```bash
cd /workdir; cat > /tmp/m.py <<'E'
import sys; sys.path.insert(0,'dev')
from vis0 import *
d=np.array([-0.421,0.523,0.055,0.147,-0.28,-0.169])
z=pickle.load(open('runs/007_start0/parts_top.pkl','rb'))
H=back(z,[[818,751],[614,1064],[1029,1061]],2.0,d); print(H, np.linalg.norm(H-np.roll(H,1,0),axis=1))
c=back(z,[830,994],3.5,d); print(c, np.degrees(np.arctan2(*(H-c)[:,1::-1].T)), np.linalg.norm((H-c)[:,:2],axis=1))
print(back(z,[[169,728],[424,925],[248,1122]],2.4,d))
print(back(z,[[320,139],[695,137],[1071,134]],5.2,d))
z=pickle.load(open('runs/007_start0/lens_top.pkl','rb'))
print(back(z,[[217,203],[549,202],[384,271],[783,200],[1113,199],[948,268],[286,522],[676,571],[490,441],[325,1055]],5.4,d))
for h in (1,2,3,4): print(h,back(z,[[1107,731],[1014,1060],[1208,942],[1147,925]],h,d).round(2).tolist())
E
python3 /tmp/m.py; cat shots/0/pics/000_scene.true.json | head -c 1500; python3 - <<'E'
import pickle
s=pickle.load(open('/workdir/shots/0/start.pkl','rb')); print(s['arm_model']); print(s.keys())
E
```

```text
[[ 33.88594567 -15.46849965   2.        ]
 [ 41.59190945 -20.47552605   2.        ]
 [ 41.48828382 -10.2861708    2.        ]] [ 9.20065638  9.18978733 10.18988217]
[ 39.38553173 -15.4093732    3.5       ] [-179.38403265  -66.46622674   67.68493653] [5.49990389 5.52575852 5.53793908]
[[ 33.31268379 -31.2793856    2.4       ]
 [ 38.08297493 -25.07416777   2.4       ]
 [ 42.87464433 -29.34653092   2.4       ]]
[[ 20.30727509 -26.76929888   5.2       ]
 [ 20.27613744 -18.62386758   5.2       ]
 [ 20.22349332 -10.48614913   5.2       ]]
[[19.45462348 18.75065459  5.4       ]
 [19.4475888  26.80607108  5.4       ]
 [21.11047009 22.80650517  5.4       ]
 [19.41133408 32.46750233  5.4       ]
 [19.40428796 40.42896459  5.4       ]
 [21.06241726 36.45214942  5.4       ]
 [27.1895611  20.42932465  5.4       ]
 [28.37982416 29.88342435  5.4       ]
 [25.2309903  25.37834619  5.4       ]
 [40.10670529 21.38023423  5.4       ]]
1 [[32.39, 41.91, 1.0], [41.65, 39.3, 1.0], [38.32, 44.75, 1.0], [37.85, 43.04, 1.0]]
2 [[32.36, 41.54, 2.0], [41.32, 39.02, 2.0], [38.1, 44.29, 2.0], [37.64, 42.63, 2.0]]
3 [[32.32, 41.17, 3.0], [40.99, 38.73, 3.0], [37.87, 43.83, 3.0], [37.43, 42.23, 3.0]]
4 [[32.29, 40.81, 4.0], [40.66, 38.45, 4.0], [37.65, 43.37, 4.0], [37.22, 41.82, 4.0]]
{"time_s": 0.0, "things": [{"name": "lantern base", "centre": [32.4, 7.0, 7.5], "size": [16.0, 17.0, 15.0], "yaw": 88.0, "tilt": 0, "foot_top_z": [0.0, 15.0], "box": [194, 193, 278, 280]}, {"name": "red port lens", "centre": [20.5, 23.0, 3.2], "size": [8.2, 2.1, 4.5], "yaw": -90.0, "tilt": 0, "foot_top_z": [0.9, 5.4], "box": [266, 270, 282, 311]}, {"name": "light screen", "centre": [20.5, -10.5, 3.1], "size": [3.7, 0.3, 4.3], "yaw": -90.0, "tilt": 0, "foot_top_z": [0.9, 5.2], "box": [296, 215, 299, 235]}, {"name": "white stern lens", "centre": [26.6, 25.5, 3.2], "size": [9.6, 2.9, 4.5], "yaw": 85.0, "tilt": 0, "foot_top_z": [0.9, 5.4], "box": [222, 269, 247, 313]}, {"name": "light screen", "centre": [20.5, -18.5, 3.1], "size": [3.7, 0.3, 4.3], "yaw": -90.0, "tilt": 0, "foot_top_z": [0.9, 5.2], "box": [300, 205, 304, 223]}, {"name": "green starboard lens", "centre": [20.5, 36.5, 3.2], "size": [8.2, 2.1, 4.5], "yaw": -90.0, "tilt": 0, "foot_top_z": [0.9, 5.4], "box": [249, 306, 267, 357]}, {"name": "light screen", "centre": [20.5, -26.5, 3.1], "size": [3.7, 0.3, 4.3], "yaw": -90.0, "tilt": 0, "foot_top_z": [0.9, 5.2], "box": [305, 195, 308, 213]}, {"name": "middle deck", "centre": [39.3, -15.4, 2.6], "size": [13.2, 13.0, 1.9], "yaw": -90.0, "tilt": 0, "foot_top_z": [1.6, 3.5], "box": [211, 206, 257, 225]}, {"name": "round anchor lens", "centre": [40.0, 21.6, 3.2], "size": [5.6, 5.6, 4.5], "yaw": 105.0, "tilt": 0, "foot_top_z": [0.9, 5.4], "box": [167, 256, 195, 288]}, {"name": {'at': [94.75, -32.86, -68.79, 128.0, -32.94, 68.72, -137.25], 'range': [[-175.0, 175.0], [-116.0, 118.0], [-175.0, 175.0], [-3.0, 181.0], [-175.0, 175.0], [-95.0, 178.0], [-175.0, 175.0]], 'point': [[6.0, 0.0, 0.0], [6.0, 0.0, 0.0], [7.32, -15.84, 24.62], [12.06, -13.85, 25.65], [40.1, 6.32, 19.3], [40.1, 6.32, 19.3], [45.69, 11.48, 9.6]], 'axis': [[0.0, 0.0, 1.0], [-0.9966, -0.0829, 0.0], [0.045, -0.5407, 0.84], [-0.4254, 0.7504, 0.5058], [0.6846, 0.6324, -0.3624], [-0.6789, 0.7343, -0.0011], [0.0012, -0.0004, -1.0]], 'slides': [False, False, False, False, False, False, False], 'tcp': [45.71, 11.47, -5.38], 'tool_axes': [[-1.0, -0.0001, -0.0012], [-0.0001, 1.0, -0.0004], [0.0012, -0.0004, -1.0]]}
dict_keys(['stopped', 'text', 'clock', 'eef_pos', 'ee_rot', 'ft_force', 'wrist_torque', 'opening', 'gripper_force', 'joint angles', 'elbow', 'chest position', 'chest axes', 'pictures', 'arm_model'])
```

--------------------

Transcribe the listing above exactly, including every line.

```bash
cd /workdir; cat > /tmp/m.py <<'E'
import sys; sys.path.insert(0,'dev')
from vis0 import *
d=np.array([-0.421,0.523,0.055,0.147,-0.28,-0.169])
z=pickle.load(open('runs/007_start0/parts_top.pkl','rb'))
H=back(z,[[818,751],[614,1064],[1029,1061]],2.0,d); print(H, np.linalg.norm(H-np.roll(H,1,0),axis=1))
c=back(z,[830,994],3.5,d); print(c, np.degrees(np.arctan2(*(H-c)[:,1::-1].T)), np.linalg.norm((H-c)[:,:2],axis=1))
print(back(z,[[169,728],[424,925],[248,1122]],2.4,d))
print(back(z,[[320,139],[695,137],[1071,134]],5.2,d))
z=pickle.load(open('runs/007_start0/lens_top.pkl','rb'))
print(back(z,[[217,203],[549,202],[384,271],[783,200],[1113,199],[948,268],[286,522],[676,571],[490,441],[325,1055]],5.4,d))
for h in (1,2,3,4): print(h,back(z,[[1107,731],[1014,1060],[1208,942],[1147,925]],h,d).round(2).tolist())
E
python3 /tmp/m.py; cat shots/0/pics/000_scene.true.json | head -c 1500; python3 - <<'E'
import pickle
s=pickle.load(open('/workdir/shots/0/start.pkl','rb')); print(s['arm_model']); print(s.keys())
E
```

```text
[[ 33.88594567 -15.46849965   2.        ]
 [ 41.59190945 -20.47552605   2.        ]
 [ 41.48828382 -10.2861708    2.        ]] [ 9.20065638  9.18978733 10.18988217]
[ 39.38553173 -15.4093732    3.5       ] [-179.38403265  -66.46622674   67.68493653] [5.49990389 5.52575852 5.53793908]
[[ 33.31268379 -31.2793856    2.4       ]
 [ 38.08297493 -25.07416777   2.4       ]
 [ 42.87464433 -29.34653092   2.4       ]]
[[ 20.30727509 -26.76929888   5.2       ]
 [ 20.27613744 -18.62386758   5.2       ]
 [ 20.22349332 -10.48614913   5.2       ]]
[[19.45462348 18.75065459  5.4       ]
 [19.4475888  26.80607108  5.4       ]
 [21.11047009 22.80650517  5.4       ]
 [19.41133408 32.46750233  5.4       ]
 [19.40428796 40.42896459  5.4       ]
 [21.06241726 36.45214942  5.4       ]
 [27.1895611  20.42932465  5.4       ]
 [28.37982416 29.88342435  5.4       ]
 [25.2309903  25.37834619  5.4       ]
 [40.10670529 21.38023423  5.4       ]]
1 [[32.39, 41.91, 1.0], [41.65, 39.3, 1.0], [38.32, 44.75, 1.0], [37.85, 43.04, 1.0]]
2 [[32.36, 41.54, 2.0], [41.32, 39.02, 2.0], [38.1, 44.29, 2.0], [37.64, 42.63, 2.0]]
3 [[32.32, 41.17, 3.0], [40.99, 38.73, 3.0], [37.87, 43.83, 3.0], [37.43, 42.23, 3.0]]
4 [[32.29, 40.81, 4.0], [40.66, 38.45, 4.0], [37.65, 43.37, 4.0], [37.22, 41.82, 4.0]]
{"time_s": 0.0, "things": [{"name": "lantern base", "centre": [32.4, 7.0, 7.5], "size": [16.0, 17.0, 15.0], "yaw": 88.0, "tilt": 0, "foot_top_z": [0.0, 15.0], "box": [194, 193, 278, 280]}, {"name": "red port lens", "centre": [20.5, 23.0, 3.2], "size": [8.2, 2.1, 4.5], "yaw": -90.0, "tilt": 0, "foot_top_z": [0.9, 5.4], "box": [266, 270, 282, 311]}, {"name": "light screen", "centre": [20.5, -10.5, 3.1], "size": [3.7, 0.3, 4.3], "yaw": -90.0, "tilt": 0, "foot_top_z": [0.9, 5.2], "box": [296, 215, 299, 235]}, {"name": "white stern lens", "centre": [26.6, 25.5, 3.2], "size": [9.6, 2.9, 4.5], "yaw": 85.0, "tilt": 0, "foot_top_z": [0.9, 5.4], "box": [222, 269, 247, 313]}, {"name": "light screen", "centre": [20.5, -18.5, 3.1], "size": [3.7, 0.3, 4.3], "yaw": -90.0, "tilt": 0, "foot_top_z": [0.9, 5.2], "box": [300, 205, 304, 223]}, {"name": "green starboard lens", "centre": [20.5, 36.5, 3.2], "size": [8.2, 2.1, 4.5], "yaw": -90.0, "tilt": 0, "foot_top_z": [0.9, 5.4], "box": [249, 306, 267, 357]}, {"name": "light screen", "centre": [20.5, -26.5, 3.1], "size": [3.7, 0.3, 4.3], "yaw": -90.0, "tilt": 0, "foot_top_z": [0.9, 5.2], "box": [305, 195, 308, 213]}, {"name": "middle deck", "centre": [39.3, -15.4, 2.6], "size": [13.2, 13.0, 1.9], "yaw": -90.0, "tilt": 0, "foot_top_z": [1.6, 3.5], "box": [211, 206, 257, 225]}, {"name": "round anchor lens", "centre": [40.0, 21.6, 3.2], "size": [5.6, 5.6, 4.5], "yaw": 105.0, "tilt": 0, "foot_top_z": [0.9, 5.4], "box": [167, 256, 195, 288]}, {"name": {'at': [94.75, -32.86, -68.79, 128.0, -32.94, 68.72, -137.25], 'range': [[-175.0, 175.0], [-116.0, 118.0], [-175.0, 175.0], [-3.0, 181.0], [-175.0, 175.0], [-95.0, 178.0], [-175.0, 175.0]], 'point': [[6.0, 0.0, 0.0], [6.0, 0.0, 0.0], [7.32, -15.84, 24.62], [12.06, -13.85, 25.65], [40.1, 6.32, 19.3], [40.1, 6.32, 19.3], [45.69, 11.48, 9.6]], 'axis': [[0.0, 0.0, 1.0], [-0.9966, -0.0829, 0.0], [0.045, -0.5407, 0.84], [-0.4254, 0.7504, 0.5058], [0.6846, 0.6324, -0.3624], [-0.6789, 0.7343, -0.0011], [0.0012, -0.0004, -1.0]], 'slides': [False, False, False, False, False, False, False], 'tcp': [45.71, 11.47, -5.38], 'tool_axes': [[-1.0, -0.0001, -0.0012], [-0.0001, 1.0, -0.0004], [0.0012, -0.0004, -1.0]]}
dict_keys(['stopped', 'text', 'clock', 'eef_pos', 'ee_rot', 'ft_force', 'wrist_torque', 'opening', 'gripper_force', 'joint angles', 'elbow', 'chest position', 'chest axes', 'pictures', 'arm_model'])
```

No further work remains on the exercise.